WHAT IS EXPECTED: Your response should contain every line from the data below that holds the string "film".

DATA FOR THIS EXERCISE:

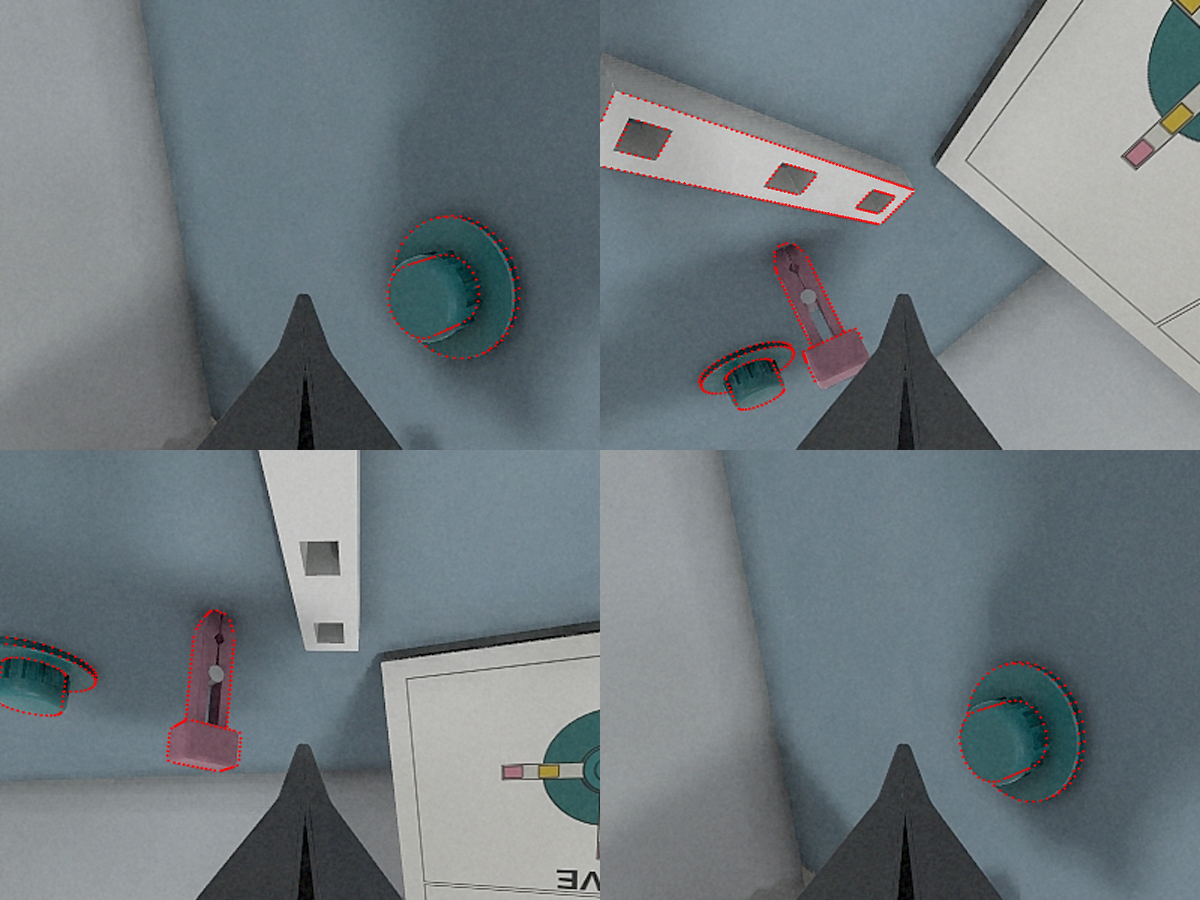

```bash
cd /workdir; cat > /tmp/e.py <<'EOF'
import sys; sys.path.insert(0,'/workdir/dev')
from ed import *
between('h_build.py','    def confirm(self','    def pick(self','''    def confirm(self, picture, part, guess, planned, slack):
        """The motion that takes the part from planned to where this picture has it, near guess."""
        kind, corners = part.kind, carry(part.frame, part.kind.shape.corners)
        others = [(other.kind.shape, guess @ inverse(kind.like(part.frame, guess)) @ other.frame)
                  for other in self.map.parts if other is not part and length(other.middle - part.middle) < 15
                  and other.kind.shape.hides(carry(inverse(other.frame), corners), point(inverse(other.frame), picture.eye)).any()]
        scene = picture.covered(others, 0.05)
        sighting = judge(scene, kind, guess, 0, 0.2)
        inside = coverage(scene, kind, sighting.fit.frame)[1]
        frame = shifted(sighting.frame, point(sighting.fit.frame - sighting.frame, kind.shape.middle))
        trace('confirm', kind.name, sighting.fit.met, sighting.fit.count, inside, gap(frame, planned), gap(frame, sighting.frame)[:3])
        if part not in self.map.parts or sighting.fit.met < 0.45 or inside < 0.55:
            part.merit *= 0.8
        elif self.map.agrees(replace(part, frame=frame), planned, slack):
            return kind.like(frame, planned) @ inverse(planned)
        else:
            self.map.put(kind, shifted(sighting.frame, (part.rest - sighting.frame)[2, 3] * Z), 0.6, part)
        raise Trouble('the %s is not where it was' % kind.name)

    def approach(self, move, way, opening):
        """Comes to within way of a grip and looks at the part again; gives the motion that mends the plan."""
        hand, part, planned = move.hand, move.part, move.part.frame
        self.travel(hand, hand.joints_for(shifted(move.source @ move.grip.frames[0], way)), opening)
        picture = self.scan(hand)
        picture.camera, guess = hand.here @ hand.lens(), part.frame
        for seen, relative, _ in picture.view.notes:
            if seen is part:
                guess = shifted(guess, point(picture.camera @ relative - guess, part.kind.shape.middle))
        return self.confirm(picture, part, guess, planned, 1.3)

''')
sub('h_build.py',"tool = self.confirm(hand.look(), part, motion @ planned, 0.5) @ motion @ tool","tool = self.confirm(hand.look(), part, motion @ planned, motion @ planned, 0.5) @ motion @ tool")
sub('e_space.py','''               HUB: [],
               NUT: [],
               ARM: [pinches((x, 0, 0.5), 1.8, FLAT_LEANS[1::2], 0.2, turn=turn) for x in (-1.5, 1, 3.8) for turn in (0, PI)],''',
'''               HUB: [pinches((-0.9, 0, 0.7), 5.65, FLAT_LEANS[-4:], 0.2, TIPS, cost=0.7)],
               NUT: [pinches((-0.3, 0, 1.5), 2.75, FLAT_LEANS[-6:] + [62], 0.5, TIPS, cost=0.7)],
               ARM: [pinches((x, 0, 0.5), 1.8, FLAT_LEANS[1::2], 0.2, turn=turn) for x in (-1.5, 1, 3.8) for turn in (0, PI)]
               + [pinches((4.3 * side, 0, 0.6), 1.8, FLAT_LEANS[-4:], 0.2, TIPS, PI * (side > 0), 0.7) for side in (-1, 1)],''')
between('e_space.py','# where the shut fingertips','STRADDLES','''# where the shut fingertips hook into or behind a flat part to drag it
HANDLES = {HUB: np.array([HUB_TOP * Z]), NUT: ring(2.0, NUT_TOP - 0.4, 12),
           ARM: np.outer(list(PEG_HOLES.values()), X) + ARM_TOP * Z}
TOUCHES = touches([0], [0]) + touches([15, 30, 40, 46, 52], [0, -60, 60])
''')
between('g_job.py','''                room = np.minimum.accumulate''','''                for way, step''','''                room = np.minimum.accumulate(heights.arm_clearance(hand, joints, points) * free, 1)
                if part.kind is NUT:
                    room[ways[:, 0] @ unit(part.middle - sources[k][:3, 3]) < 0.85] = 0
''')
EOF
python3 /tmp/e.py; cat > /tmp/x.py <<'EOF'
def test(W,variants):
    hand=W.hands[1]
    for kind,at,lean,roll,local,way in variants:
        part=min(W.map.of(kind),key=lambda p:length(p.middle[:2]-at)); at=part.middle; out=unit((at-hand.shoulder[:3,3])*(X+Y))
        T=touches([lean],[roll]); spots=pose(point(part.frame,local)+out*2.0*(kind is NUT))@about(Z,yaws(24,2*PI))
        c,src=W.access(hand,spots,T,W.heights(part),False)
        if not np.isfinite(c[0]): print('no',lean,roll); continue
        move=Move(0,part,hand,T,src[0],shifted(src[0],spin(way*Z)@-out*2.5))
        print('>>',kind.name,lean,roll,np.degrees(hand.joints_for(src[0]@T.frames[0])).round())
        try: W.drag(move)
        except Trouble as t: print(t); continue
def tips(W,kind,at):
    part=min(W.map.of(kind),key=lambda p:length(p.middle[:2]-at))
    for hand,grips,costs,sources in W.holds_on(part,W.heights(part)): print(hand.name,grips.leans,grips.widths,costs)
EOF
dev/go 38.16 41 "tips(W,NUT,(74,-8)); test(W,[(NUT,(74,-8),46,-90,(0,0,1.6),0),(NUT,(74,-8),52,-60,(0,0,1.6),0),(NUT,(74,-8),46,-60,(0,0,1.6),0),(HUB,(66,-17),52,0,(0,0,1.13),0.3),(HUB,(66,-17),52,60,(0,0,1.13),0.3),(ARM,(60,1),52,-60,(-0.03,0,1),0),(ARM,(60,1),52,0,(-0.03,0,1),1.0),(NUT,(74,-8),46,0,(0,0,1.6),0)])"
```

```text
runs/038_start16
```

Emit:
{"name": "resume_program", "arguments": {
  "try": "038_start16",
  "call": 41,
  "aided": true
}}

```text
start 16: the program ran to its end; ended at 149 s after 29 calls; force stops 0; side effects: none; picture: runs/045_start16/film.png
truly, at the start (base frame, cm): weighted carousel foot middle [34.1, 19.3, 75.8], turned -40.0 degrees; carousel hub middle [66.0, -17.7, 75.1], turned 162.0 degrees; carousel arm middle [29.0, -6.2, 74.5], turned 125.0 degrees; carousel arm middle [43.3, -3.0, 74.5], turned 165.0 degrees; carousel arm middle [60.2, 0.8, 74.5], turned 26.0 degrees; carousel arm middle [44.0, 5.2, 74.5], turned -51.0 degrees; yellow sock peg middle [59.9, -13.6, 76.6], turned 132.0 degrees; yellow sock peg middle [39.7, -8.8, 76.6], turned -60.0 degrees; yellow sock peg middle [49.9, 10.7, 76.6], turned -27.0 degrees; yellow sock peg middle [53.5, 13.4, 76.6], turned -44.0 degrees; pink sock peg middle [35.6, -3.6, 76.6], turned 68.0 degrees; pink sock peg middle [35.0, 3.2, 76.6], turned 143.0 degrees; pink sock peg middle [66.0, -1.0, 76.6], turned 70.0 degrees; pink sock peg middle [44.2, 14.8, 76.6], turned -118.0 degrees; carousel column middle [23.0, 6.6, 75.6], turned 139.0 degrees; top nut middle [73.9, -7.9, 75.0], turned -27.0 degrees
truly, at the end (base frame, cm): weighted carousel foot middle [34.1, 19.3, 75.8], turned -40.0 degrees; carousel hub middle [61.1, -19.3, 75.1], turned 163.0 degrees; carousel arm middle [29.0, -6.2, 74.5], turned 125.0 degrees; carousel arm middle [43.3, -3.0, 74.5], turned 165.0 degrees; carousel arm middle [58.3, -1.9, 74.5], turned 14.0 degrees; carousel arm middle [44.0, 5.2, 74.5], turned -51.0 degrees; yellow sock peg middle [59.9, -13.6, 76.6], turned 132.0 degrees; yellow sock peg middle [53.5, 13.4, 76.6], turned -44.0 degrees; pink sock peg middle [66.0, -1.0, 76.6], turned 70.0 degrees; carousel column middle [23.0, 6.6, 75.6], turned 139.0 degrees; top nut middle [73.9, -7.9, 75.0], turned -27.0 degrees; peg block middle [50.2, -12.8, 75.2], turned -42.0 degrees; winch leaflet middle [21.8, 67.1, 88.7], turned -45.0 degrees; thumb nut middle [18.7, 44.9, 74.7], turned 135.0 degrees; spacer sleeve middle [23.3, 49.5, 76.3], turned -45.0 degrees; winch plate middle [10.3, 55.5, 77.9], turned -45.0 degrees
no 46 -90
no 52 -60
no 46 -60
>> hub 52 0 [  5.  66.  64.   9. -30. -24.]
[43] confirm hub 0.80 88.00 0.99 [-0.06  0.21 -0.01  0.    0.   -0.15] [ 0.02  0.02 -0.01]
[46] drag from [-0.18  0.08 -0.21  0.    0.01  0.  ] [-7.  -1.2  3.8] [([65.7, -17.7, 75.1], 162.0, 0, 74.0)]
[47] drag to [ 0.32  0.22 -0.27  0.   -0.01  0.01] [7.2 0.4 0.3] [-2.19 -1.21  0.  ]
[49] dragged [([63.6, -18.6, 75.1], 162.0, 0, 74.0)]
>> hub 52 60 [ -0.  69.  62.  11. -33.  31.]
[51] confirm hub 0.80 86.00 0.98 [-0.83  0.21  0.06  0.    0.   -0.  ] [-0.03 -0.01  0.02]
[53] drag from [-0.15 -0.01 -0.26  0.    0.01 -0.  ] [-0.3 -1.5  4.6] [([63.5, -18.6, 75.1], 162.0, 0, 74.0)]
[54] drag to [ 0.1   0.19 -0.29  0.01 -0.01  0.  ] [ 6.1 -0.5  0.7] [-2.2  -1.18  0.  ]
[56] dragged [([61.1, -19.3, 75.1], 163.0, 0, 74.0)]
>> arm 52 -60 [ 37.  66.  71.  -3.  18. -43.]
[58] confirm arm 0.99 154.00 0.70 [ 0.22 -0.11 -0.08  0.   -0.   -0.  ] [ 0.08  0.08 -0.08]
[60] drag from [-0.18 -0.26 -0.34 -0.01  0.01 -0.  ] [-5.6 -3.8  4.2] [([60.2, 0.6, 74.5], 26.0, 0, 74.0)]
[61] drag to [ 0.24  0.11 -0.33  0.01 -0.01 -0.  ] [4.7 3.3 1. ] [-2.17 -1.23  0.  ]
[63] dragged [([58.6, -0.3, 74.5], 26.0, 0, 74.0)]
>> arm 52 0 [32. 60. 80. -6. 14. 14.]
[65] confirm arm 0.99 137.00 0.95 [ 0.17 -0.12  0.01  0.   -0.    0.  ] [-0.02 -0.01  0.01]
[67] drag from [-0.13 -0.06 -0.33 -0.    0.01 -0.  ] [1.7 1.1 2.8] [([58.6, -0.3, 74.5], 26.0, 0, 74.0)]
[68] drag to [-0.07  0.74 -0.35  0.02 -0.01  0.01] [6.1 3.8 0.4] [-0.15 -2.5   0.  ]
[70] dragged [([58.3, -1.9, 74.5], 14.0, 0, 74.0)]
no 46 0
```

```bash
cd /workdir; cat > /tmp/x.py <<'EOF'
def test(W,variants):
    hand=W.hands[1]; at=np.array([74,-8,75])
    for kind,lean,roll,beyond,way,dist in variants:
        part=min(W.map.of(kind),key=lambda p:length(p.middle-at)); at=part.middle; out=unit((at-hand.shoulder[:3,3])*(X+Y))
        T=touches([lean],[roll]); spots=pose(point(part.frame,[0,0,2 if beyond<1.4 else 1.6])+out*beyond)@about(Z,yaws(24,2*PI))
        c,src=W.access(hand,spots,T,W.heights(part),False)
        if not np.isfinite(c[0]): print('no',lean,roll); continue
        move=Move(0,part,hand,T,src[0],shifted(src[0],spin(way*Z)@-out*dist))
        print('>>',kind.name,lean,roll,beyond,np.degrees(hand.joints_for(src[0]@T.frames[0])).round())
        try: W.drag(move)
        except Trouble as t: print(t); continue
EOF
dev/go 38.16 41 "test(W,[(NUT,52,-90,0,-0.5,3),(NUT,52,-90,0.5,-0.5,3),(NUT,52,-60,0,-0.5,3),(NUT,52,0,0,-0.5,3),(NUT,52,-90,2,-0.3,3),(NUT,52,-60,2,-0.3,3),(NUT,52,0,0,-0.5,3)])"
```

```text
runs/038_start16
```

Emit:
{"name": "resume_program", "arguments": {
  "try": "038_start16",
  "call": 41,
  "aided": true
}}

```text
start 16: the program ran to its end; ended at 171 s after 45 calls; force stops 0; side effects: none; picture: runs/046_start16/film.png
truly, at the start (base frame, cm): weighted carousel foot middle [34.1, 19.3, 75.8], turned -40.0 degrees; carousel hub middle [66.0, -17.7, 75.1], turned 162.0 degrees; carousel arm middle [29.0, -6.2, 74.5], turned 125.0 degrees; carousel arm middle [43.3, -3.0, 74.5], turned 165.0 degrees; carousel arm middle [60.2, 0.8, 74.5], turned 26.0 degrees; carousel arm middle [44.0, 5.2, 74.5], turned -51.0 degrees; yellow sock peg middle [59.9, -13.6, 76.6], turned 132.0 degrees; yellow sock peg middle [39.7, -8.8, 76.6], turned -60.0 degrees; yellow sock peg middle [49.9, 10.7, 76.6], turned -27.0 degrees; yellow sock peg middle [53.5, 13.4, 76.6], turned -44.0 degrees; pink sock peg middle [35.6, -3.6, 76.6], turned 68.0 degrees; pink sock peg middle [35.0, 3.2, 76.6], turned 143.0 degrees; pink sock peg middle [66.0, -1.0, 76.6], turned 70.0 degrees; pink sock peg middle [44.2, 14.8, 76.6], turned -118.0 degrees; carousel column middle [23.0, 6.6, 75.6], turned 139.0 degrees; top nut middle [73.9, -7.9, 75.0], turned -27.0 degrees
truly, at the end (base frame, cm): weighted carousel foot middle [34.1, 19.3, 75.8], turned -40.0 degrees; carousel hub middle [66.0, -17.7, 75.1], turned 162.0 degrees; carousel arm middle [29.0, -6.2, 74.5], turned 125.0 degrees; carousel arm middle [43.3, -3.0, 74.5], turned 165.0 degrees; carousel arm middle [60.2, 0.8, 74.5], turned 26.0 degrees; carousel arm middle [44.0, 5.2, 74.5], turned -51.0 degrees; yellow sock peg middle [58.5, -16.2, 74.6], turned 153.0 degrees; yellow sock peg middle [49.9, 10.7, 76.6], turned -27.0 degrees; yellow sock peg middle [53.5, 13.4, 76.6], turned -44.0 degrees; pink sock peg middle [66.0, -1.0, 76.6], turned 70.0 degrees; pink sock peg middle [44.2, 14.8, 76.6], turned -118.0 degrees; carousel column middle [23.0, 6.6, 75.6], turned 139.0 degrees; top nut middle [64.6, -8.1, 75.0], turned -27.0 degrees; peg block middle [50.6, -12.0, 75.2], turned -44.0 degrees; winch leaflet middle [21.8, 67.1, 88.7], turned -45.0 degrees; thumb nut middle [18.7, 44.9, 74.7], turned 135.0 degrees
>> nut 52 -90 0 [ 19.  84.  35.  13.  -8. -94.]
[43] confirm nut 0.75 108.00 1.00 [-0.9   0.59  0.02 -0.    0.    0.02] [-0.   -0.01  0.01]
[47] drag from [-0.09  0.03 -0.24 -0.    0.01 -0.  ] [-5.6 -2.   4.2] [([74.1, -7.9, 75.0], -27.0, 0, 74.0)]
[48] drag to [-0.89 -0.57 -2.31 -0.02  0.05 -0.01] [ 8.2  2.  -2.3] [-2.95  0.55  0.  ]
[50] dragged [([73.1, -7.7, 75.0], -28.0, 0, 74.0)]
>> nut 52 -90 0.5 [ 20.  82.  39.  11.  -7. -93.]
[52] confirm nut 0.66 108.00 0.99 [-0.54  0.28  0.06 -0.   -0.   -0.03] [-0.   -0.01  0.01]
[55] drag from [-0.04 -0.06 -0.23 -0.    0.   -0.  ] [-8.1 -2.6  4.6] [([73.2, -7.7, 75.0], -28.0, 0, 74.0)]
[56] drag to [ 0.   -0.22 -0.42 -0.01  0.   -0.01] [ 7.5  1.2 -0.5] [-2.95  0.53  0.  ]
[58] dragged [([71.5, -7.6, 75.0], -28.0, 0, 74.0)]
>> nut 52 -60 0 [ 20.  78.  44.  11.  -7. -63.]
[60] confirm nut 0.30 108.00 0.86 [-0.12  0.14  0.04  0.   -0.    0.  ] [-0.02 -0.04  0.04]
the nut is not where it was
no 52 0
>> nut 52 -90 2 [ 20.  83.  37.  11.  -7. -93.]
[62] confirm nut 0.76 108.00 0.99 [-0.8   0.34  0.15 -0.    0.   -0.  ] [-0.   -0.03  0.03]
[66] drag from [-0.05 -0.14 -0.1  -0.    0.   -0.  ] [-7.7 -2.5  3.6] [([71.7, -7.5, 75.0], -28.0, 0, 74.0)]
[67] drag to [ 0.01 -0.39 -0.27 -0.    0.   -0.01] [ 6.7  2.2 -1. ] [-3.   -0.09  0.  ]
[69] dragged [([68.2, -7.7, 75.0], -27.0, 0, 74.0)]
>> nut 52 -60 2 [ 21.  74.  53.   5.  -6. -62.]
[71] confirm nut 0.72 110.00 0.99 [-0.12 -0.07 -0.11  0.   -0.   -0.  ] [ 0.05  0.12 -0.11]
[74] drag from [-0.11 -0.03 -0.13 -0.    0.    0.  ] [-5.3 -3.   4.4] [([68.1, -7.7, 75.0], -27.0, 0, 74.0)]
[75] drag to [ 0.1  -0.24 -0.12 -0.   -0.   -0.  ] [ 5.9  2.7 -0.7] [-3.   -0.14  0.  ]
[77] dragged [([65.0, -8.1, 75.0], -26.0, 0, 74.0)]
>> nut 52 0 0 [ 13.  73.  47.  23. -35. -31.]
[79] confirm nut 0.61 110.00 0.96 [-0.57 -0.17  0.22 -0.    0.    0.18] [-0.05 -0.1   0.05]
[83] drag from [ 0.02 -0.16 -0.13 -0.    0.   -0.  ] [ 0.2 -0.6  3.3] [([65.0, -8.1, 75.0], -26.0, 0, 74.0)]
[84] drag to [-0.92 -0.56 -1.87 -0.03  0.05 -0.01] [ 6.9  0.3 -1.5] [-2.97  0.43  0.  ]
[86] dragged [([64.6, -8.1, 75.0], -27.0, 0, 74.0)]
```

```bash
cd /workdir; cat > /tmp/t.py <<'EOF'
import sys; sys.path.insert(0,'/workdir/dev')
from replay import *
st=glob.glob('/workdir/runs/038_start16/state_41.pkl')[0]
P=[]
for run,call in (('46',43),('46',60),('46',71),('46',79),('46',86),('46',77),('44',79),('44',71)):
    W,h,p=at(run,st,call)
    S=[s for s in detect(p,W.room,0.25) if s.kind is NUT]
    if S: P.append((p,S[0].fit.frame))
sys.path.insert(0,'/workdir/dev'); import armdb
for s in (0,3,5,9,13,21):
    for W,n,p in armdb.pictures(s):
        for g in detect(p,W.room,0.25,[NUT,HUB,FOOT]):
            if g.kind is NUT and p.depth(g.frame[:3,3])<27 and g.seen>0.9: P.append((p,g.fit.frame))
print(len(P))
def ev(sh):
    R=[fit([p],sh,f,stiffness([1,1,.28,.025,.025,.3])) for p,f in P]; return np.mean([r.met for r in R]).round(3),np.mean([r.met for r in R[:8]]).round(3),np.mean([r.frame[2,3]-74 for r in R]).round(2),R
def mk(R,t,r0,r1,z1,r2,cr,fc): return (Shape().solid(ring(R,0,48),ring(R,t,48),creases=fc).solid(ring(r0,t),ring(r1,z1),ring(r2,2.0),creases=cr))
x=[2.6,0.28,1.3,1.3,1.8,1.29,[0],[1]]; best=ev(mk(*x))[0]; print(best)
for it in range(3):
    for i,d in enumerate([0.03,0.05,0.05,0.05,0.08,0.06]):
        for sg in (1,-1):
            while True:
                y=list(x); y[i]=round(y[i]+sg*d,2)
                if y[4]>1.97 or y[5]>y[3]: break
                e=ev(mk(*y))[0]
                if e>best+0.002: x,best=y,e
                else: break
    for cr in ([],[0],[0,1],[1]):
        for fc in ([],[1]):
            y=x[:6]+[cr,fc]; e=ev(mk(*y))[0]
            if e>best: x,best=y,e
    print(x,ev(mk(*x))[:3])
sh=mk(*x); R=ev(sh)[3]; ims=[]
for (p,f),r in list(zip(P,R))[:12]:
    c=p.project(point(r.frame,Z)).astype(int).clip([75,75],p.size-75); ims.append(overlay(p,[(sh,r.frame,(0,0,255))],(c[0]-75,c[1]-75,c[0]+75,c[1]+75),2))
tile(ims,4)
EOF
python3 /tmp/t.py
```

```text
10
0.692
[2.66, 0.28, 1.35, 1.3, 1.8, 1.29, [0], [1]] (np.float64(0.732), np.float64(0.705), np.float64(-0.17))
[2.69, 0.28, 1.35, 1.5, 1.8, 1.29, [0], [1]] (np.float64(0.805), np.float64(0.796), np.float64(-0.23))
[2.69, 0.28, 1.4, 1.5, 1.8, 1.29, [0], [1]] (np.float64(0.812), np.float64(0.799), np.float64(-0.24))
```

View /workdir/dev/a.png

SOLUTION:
start 16: the program ran to its end; ended at 149 s after 29 calls; force stops 0; side effects: none; picture: runs/045_start16/film.png
start 16: the program ran to its end; ended at 171 s after 45 calls; force stops 0; side effects: none; picture: runs/046_start16/film.png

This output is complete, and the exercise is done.